Ahmed left Mogadishu at the age of 17, and was granted refugee status in Ireland in 2006. Ahmed has established the United Youth of Ireland in 2010, an NGO for young immigrants, and the Ifrah Foundation, which is devoted to eliminating Female Genital Mutilation.  Since 2016, she has been a Gender Advisor to the Prime Minister of Somalia.

The United Youth of Ireland provides support to young immigrants in their business, artistic and creative pursuits.  Through the Ifrah Foundation, Ahmed continues to advocate for the eradication of FGM in her native Somalia. Her work includes raising awareness through producing media content to highlight the negative impact of FGM. In July 2018, in collaboration with the Global Media Campaign to end FGM, Ahmed produced a short documentary on the death of 10 year old girl due to complication resulting from FGM.

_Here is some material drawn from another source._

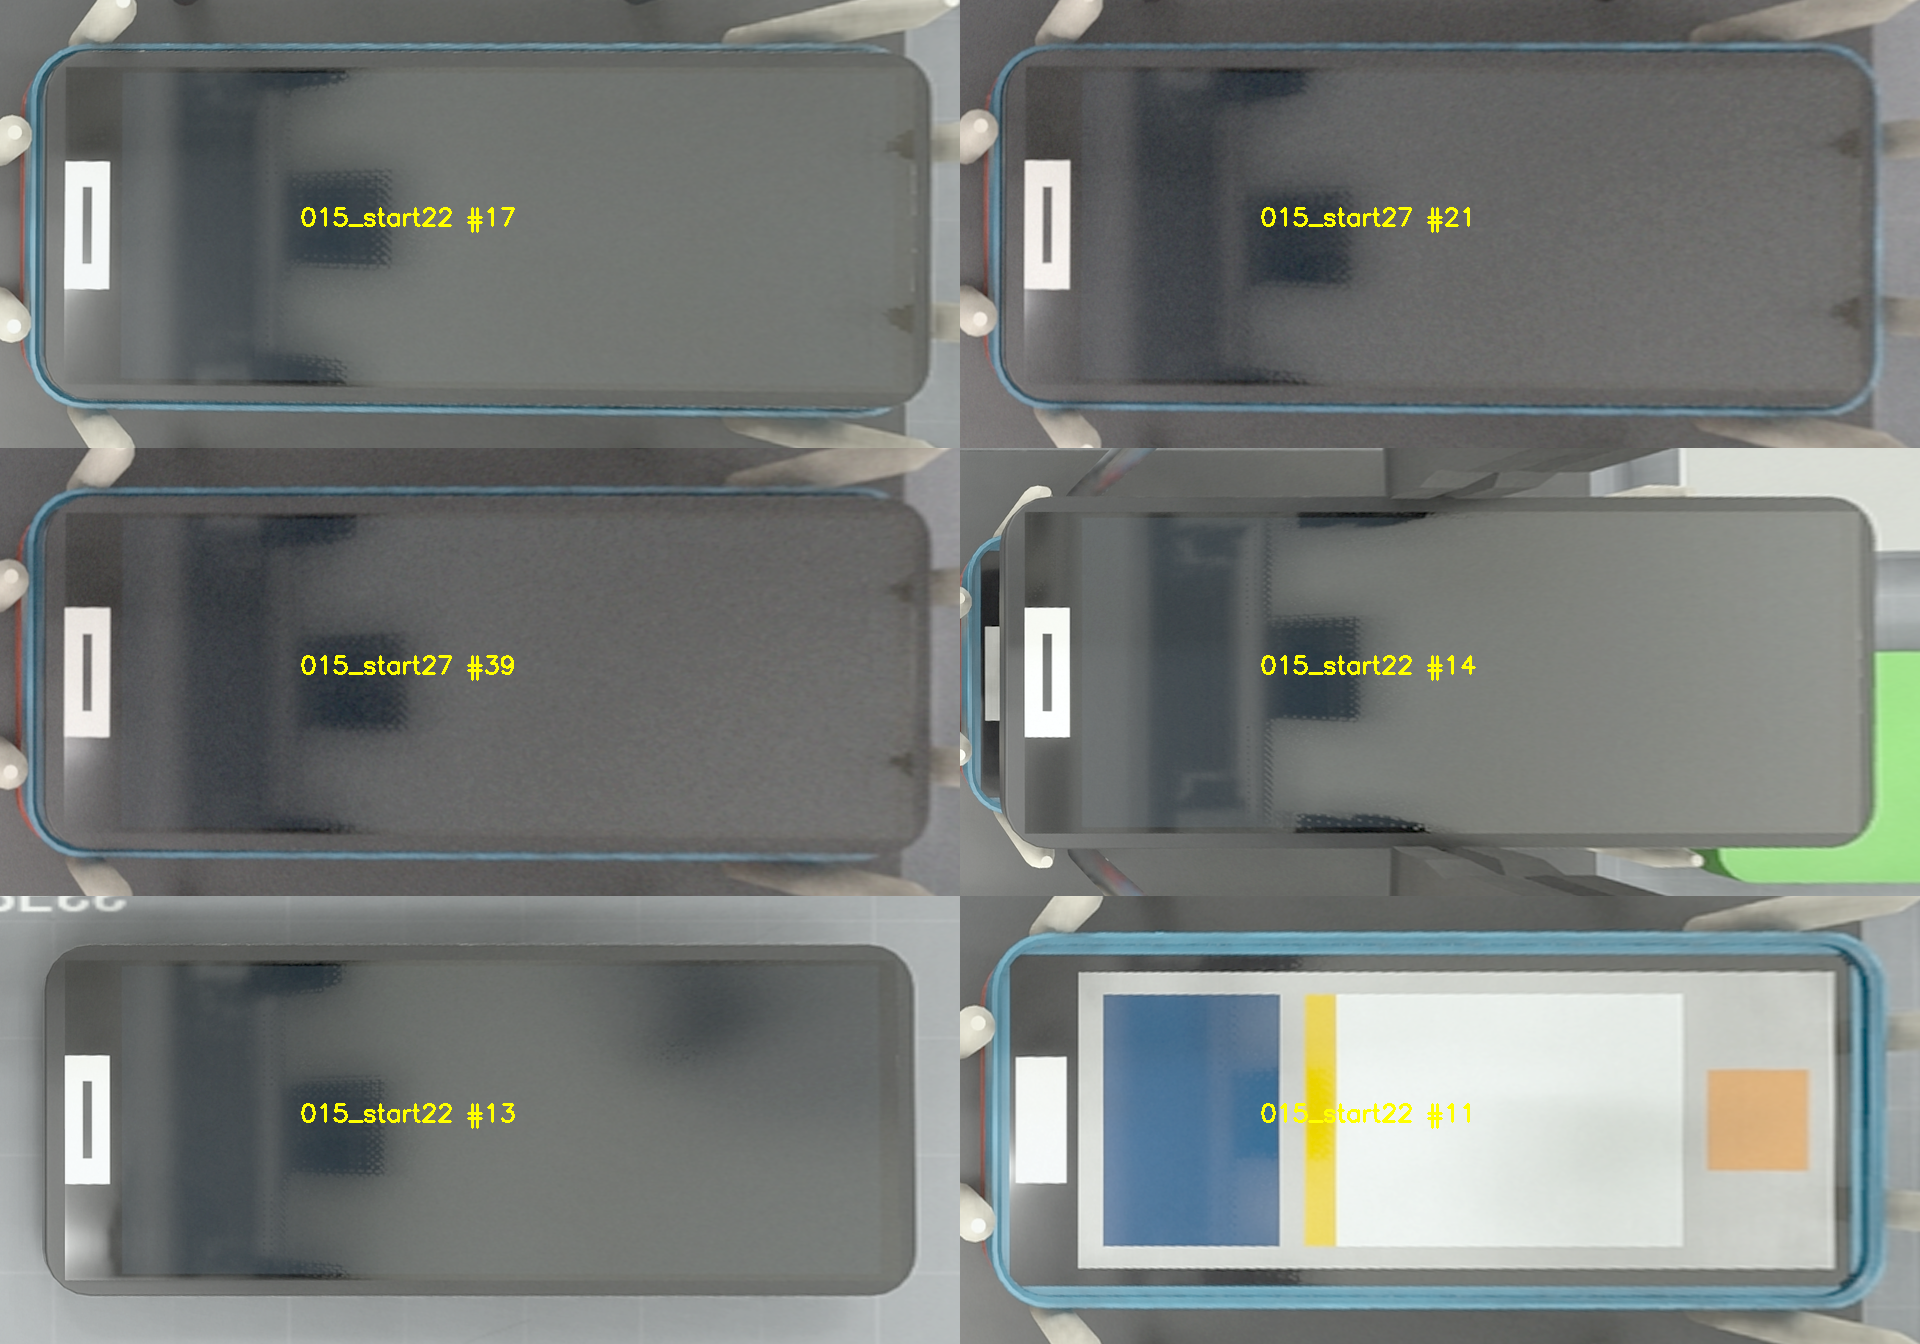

Additionally, Ahmed has been involved in organizing various events, workshops, fundraisers and seminars. Ifrah Foundation has partnered on impactful projects with international NGOs, and has formed strategic partnerships with governmental agencies on policy and legislation. Her focus over the past four years has been to deliver programs in Somalia providing evidence-based results that inform Ifrah Foundation’s proposed national action plan for the abandonment of FGM/C in Somalia.

Ahmed was awarded with People of the Year Award in 2018 for her work.